所以渐渐地,天下太平。
插曲也是有的。崔叔闻偶尔还会哀叹那么一句:“我那时一定是脑袋被门夹了才会那样缠着你……话说,从前咱俩都那样了你还对我没感觉……这还是我这辈子第一次着么追着别人哪,太失败了,太打击了……”
我和素羽虽然谁都没有说,但是都默认了没有把那根丝的事情告诉他。他一直都很纳闷,为什么当初会那样缠着我。
我只得把脑袋扭到一边:“没办法,我摸你就像自己左手摸右手,没感觉——”
其实那时候我心里想的却是,亏了那时我没有喜欢他。不然素羽把那根丝一扯,他又变回整天到处拈花惹草的老样子,老子还不给他气死!
我说完,就会被狠狠踹一脚。
当时只道是寻常。
每天和崔叔闻拼命似的作对,偶尔再想起苏青溪的时候,总是一阵恍惚。虽然这栖云山就在云嘉城外,离得实在不算远,但是就是没再见过。

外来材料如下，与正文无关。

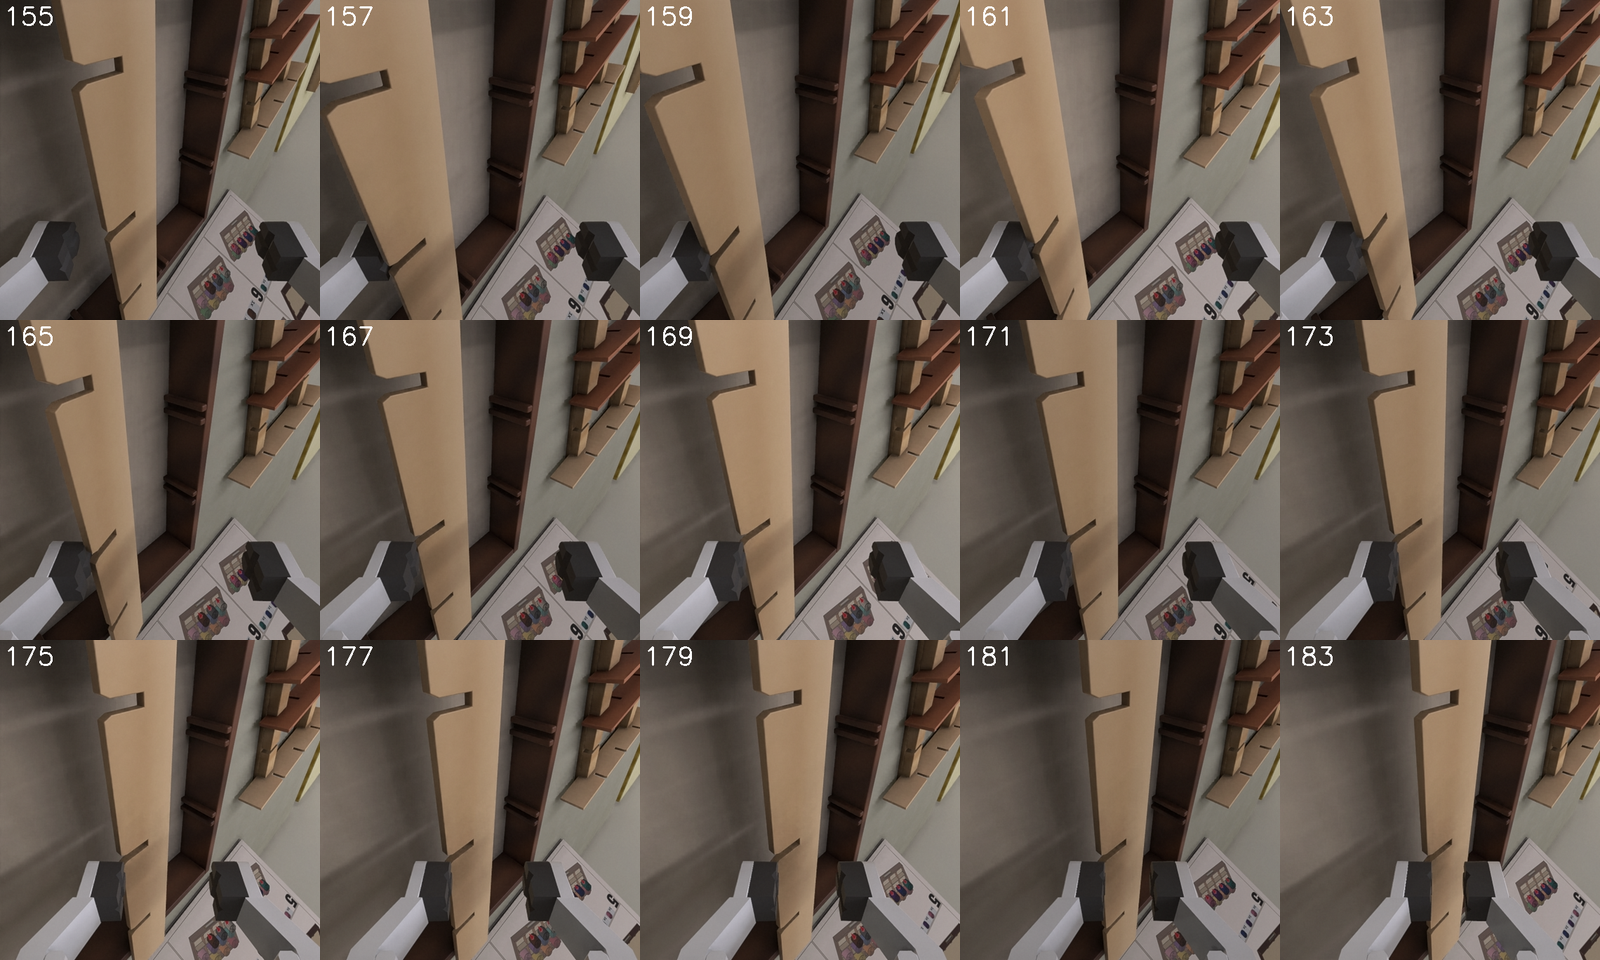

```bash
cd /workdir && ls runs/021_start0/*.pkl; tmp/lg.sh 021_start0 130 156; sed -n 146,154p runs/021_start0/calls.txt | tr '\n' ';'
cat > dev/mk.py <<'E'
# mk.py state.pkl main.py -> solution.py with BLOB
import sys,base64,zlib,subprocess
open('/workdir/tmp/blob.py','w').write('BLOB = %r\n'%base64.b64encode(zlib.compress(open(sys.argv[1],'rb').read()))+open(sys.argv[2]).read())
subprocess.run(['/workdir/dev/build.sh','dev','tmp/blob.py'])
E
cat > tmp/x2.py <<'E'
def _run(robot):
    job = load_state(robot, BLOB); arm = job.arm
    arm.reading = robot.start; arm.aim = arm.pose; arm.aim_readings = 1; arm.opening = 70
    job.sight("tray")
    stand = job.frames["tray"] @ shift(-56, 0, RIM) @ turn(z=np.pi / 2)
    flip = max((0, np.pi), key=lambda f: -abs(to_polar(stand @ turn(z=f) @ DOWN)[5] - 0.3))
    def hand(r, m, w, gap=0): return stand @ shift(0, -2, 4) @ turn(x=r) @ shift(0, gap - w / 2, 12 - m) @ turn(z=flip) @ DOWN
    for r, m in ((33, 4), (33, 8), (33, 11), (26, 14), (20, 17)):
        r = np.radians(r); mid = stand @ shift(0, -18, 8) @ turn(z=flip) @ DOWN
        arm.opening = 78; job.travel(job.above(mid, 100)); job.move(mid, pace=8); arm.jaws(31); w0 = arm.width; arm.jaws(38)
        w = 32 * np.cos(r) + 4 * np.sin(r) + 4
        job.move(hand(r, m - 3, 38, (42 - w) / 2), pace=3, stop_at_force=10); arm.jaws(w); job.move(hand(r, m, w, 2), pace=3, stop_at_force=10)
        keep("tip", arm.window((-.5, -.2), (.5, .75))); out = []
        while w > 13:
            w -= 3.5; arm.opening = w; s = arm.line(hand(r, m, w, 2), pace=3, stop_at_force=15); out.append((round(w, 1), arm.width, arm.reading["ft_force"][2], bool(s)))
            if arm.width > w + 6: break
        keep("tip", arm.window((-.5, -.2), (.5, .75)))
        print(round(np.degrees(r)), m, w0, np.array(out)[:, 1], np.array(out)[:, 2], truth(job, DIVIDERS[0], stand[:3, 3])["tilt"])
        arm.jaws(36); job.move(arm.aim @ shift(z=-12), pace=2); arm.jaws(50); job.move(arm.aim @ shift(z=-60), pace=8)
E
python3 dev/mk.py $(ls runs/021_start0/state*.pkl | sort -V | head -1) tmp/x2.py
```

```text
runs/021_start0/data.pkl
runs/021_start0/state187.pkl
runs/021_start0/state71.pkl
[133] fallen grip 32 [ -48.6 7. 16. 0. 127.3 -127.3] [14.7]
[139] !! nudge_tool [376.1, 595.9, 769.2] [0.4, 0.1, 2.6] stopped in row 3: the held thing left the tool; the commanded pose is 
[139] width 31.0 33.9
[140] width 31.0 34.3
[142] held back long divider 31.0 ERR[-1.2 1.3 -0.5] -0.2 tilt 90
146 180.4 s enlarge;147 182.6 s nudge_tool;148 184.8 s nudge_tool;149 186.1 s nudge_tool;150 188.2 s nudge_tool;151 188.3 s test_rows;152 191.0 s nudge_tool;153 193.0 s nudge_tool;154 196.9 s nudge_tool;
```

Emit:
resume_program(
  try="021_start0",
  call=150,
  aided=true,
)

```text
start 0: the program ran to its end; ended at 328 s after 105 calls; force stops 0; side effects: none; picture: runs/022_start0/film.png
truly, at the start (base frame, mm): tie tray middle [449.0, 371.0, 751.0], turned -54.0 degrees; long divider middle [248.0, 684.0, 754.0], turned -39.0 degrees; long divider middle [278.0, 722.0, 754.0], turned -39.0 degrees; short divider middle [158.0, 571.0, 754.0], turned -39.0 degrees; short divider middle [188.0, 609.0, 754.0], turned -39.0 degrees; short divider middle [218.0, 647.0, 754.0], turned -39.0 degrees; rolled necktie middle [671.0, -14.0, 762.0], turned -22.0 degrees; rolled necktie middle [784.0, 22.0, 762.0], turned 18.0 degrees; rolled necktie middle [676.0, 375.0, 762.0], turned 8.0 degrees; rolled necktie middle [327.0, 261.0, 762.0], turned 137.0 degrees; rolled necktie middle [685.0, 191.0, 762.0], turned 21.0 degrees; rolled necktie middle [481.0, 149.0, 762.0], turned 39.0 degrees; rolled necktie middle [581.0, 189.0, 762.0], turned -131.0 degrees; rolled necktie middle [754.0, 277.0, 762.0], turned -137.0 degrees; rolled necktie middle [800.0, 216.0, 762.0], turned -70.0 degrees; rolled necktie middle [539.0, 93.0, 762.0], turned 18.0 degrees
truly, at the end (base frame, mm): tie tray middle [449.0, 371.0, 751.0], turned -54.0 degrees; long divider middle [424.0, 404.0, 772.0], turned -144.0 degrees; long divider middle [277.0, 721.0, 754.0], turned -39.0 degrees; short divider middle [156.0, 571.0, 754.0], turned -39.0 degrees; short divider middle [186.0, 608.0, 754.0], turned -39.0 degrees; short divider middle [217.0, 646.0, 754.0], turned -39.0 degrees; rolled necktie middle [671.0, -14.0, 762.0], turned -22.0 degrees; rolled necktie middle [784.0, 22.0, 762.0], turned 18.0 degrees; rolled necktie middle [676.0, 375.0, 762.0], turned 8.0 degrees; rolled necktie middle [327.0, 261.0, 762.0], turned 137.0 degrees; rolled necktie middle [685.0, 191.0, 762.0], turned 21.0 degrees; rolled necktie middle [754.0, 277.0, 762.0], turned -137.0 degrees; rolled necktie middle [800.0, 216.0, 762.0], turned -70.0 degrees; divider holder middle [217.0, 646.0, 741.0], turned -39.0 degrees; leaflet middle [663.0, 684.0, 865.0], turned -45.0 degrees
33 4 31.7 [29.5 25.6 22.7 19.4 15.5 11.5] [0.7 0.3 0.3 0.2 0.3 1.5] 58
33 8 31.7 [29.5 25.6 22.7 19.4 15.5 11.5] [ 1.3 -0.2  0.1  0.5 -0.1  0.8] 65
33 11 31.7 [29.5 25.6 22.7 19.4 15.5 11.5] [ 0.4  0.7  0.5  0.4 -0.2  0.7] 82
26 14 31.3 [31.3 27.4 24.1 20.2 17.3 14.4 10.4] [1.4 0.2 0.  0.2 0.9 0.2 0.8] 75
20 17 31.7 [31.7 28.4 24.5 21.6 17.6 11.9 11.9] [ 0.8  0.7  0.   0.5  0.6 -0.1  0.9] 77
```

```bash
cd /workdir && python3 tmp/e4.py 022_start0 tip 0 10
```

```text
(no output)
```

——话说回来,他是丞相公子,是太子的伴读,就算我们真的住到云嘉城里去了,又有什么机会能见到他?
又过了一年,我再回头看的时候,就忍不住开始笑自己——别说见不着了,就算见着了我又能怎样?还像做果子狸那样去蹭他不成?
这样来来回回问了自己许多遍之后,心也就淡了。
但是,我知道我会永远记得他。
突然有一天,素羽拿着尺子给我们量个头,量完笑说:“不能再长了……再长我就够不到了。”
我这才发觉,原来我竟然已经可以平视他的眼睛。
他的眼眸黑中有带着点墨绿,仿佛一口能吸下别人魂魄的深潭。
我和崔叔闻对望一眼。
崔叔闻说:“少爷,我们这一大就该老了——你看你,啧啧啧,看上去还是跟十几年前没什么差别——”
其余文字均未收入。